構成力、緻密さ、和声の多彩、等は際立っている。
しかし、なぜか華麗に優美に情熱的にきこえない。
彼のもつ性格か?
真に普遍的なものは民族的であるとよくいわれる。
彼の音楽にはアインシュタインのような体系はある。
また、カントの観念論のような緻密さもある。
しかしながら重く、硬く、まじめすぎる。
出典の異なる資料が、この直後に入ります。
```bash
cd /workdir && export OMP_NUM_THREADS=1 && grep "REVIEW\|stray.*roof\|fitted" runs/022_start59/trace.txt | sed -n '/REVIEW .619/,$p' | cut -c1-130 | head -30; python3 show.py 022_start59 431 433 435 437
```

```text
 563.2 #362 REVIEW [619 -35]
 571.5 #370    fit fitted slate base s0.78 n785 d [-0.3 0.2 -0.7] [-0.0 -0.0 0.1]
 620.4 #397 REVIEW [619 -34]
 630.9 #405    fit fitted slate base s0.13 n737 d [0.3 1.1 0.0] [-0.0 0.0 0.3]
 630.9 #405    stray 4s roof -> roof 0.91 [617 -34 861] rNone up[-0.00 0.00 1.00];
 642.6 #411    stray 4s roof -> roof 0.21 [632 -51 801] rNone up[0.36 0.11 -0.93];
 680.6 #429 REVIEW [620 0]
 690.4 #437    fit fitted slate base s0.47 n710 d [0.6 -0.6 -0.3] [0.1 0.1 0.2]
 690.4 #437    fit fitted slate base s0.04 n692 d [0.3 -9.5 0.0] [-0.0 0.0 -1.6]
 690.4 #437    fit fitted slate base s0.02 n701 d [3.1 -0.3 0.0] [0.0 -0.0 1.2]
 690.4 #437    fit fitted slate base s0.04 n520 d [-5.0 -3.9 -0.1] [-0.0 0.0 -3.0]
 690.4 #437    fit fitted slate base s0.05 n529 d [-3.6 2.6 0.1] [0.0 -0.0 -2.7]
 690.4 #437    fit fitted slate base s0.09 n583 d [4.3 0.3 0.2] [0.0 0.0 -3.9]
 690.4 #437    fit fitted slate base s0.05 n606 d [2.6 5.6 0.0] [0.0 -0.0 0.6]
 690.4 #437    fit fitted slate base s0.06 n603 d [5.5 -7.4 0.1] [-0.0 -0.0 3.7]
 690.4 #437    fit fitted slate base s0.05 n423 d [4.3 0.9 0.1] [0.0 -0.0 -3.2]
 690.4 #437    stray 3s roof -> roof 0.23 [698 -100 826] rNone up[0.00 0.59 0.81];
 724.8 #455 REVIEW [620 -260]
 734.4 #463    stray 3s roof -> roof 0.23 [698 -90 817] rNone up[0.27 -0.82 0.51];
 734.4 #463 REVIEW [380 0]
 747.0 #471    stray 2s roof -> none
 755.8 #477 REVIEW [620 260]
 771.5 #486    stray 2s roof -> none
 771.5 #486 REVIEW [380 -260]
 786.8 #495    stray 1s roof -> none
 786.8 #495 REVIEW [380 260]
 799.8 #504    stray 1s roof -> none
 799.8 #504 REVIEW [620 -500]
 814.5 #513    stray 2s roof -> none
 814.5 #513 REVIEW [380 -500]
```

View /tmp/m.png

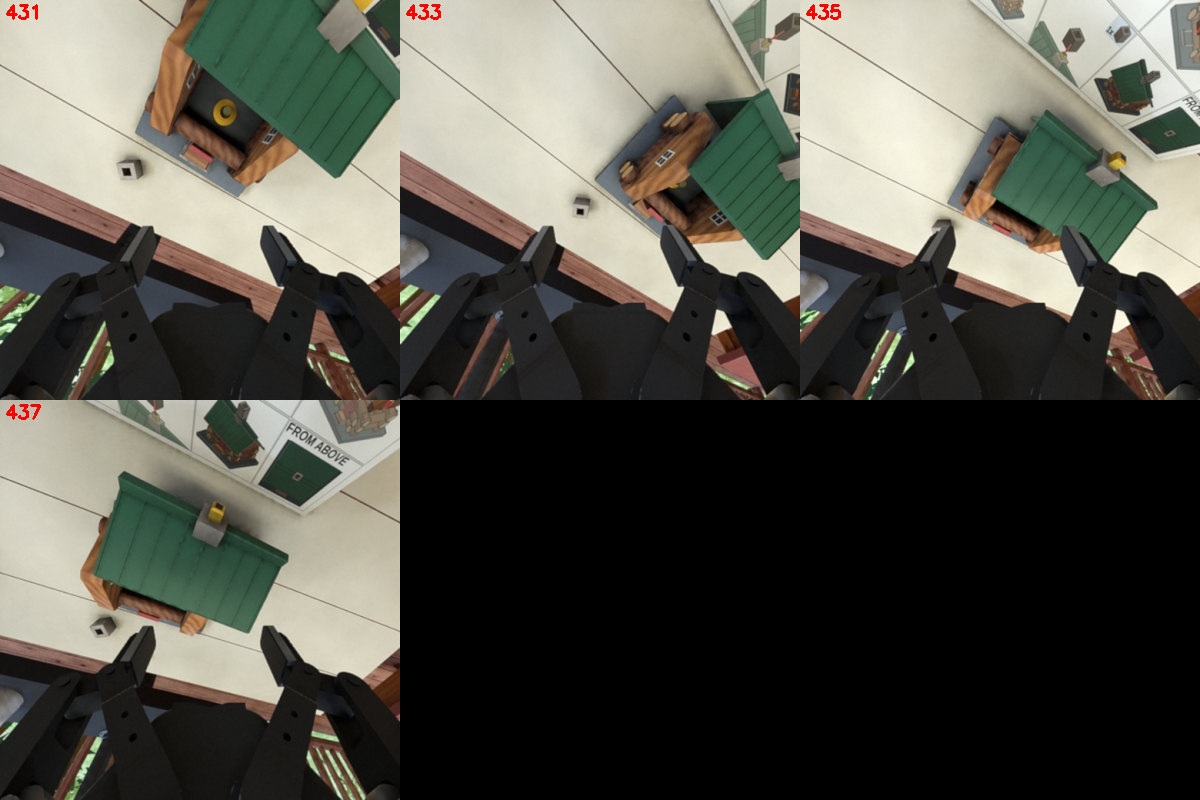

ともすると退屈になりかねない。
ユダヤ系であるアインシュタインも演繹的思考に固執した。
カントは「三批判」を、啓蒙思想に反対するあまり、業と難解に書く。
多面的に見える彼の才能の中に単純な固陋さがあったのだろうか?
ベートーベンの15番のカルテットのフィナーレのくどさ、
モーツァルトの15番のカルテットの4楽章のくどさが
バッハの5番のヴァイオリンソナタの第3楽章に出現する。
厚味と構造に走るあまり率直な情熱の吐露を失う。
この傾向はゆったりとした長調より短調で顕著となる。
打楽器的なピアノや管楽器的なオルガンとも違うチェンバロの弦楽器的な響きを生かせない。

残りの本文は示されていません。